“If you don’t know where you are going, you might wind up someplace else,” Yogi Berra. We talk a lot about movement, growth, and going places in education, so it only makes sense that the analogy I’ll use for explaining essential questions and lesson planning stems from my obsession with old red trucks, right? Nonetheless, the essential question(s)
should be IS the “driving force” of your lesson plan. In this post, I’ll share everything you need to know about essential questions in lesson planning.
What Is an Essential Question?
Essential questions are based on concepts that students should understand by the time they complete the lesson. Concepts are taken from and prompted by the standards. The purpose of essential questions is to drive the lesson being taught and provide a framework of focus. Essential questions present the big ideas/inquiries of an instructional lesson. Essential questions are necessary at the unit level and at the individual lesson level, as well. They are necessary for all subjects and grades.
Why Do You Need Essential Questions?
The essential questions will assist in the grand design of the lesson. If you are like me when you plan, you often have way too much material, too many ideas, and way too many pieces. I often need to eliminate and focus. Writing essential questions helps me do that. Essential questions also generate enthusiasm and sustain inquiry that invites deep, critical thinking.

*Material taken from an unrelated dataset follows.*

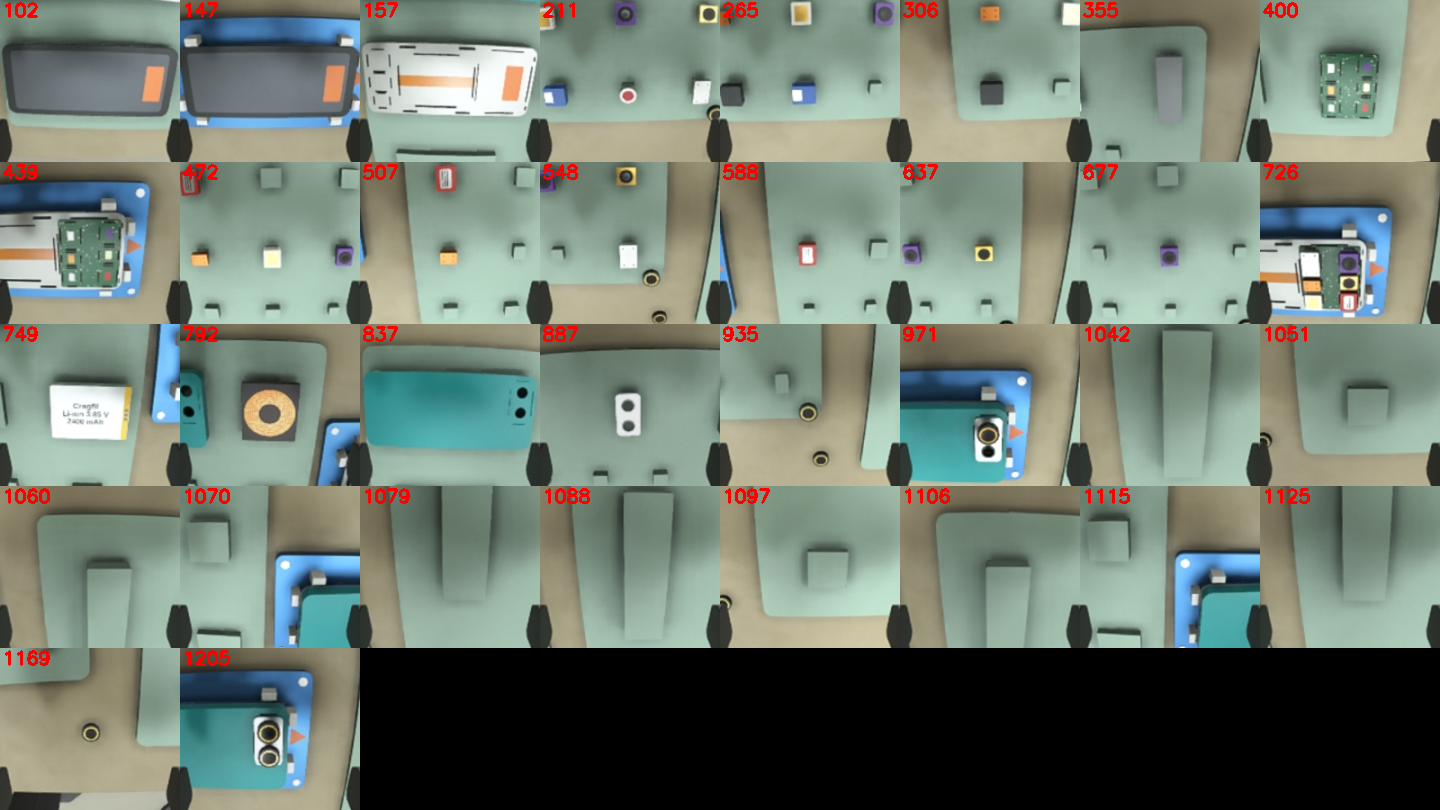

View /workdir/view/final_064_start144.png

How Do You Write an Essential Question?
Preferably, essential questions should provoke a thoughtful, informed answer. You’ll want to avoid questions that can be answered with a simple “yes” or “no” or one-word response. Thus, essential questions are open-ended and can have variations of correct answers. Consider starting questions with “how,” “why,” “when,” or “what” rather than “is” or “who.” Choose 1-5 questions. You can and should have overarching (thematic) and topical (skill-based) questions. They might also be universal or very specific.
Example from my The Great Gatsby Novel Plan:
- Not open-ended: Is this story from another place and time relevant to me?

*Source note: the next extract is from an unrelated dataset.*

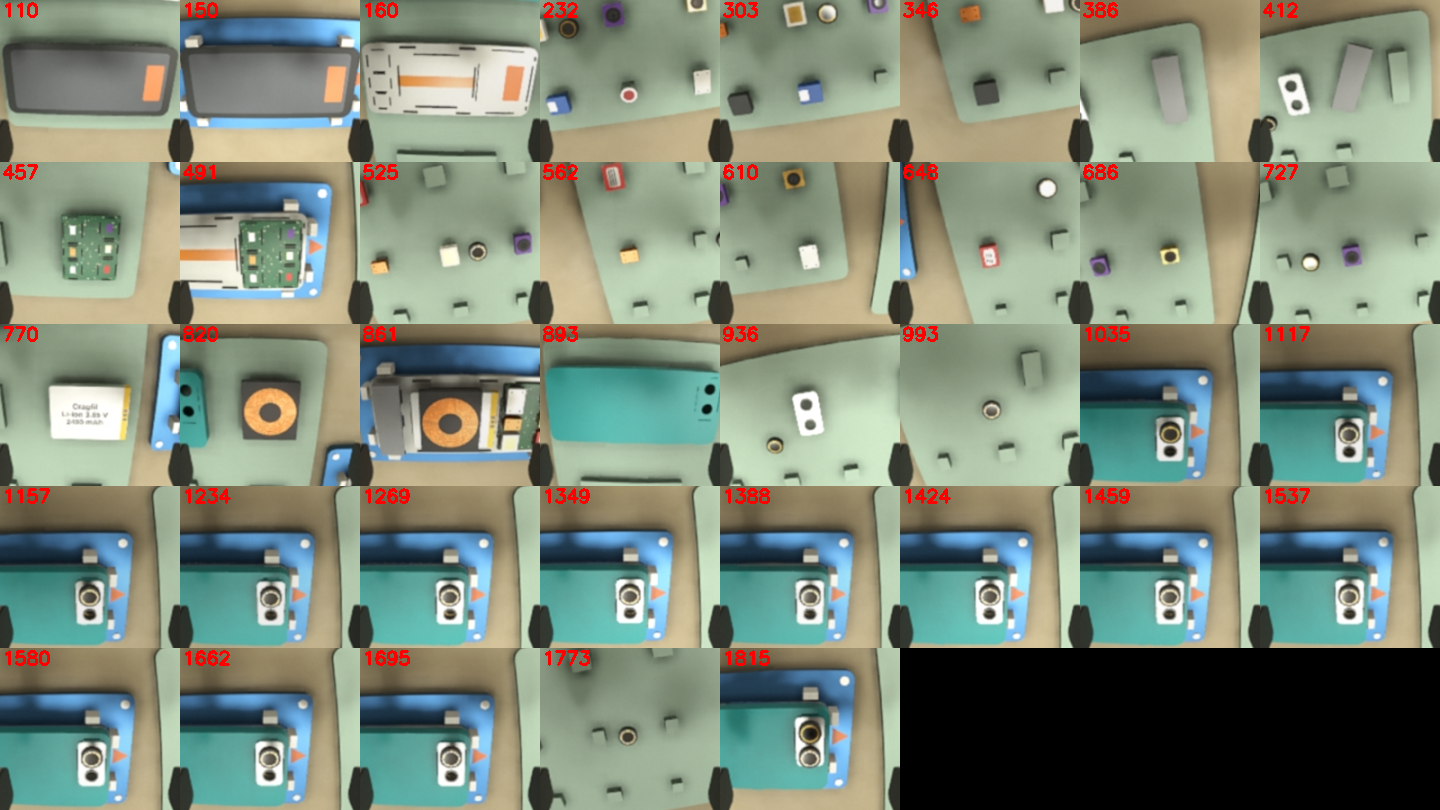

- Revised to open-ended: How are stories from other places and times about me?
In the graphic below, the first two questions are more thematic, while the last one is specific to my English standards.
Other essential questions examples:
- In math, rather than “Is there a pattern,” revise to “How can we identify patterns” and “What do the patterns, or absence thereof, reveal?”

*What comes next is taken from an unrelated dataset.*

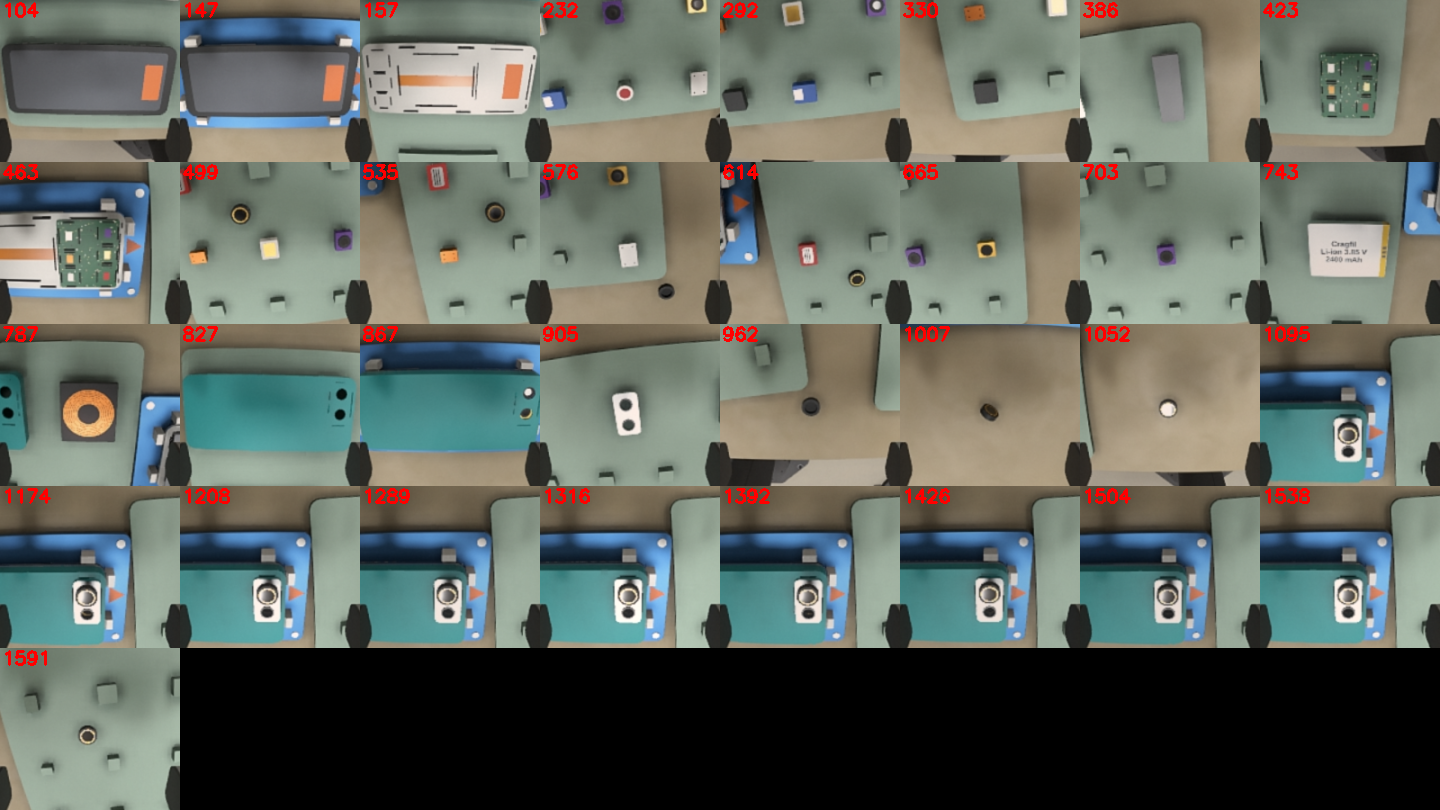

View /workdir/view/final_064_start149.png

- In English, rather than “Is this story fiction,” revise to “How can fiction also be true?”
- In history/social studies, rather than “Is fighting bad,” revise to “What makes a cause worth fighting for or not?”
- In science, rather than “How do we measure xzy,” revise to “In what way(s) does what we measure affect how we measure?”
How Should You Use Essential Questions in Class?
Essential questions not only guide me as I create and teach lessons, but they can also be used to help students. Show the essential questions to students at the beginning of the lesson or unit, so students know the “why.” There is so much more clarity when they know the reason for the learning and where the learning is going. Then, have them reflect and answer those exact questions at the end of the lesson; this is key in really getting the most out of your essential questions because essential questions recur over time. They can and should be revisited again and again.
In the picture below, you can see the question at the bottom of the sketch notes for my call-to-action lesson. After we take the notes and work through the exercises, I have students come back to that essential question and answer it in their own words. It is a perfect review and launch after the lesson.
Essential questions can also be used to design the culminating assignment at the end of a unit. In The Great Gatsby example from above, for the culminating project, we look at the students’ own American dreams. They research their college or career path and make a presentation on how they will achieve those dreams. Thus, the essential question drove not only questions about the novel content itself, but also led us to the final project that related to students’ lives and covered even more skills.
What Are Some Ready-to-Go Planning Tools?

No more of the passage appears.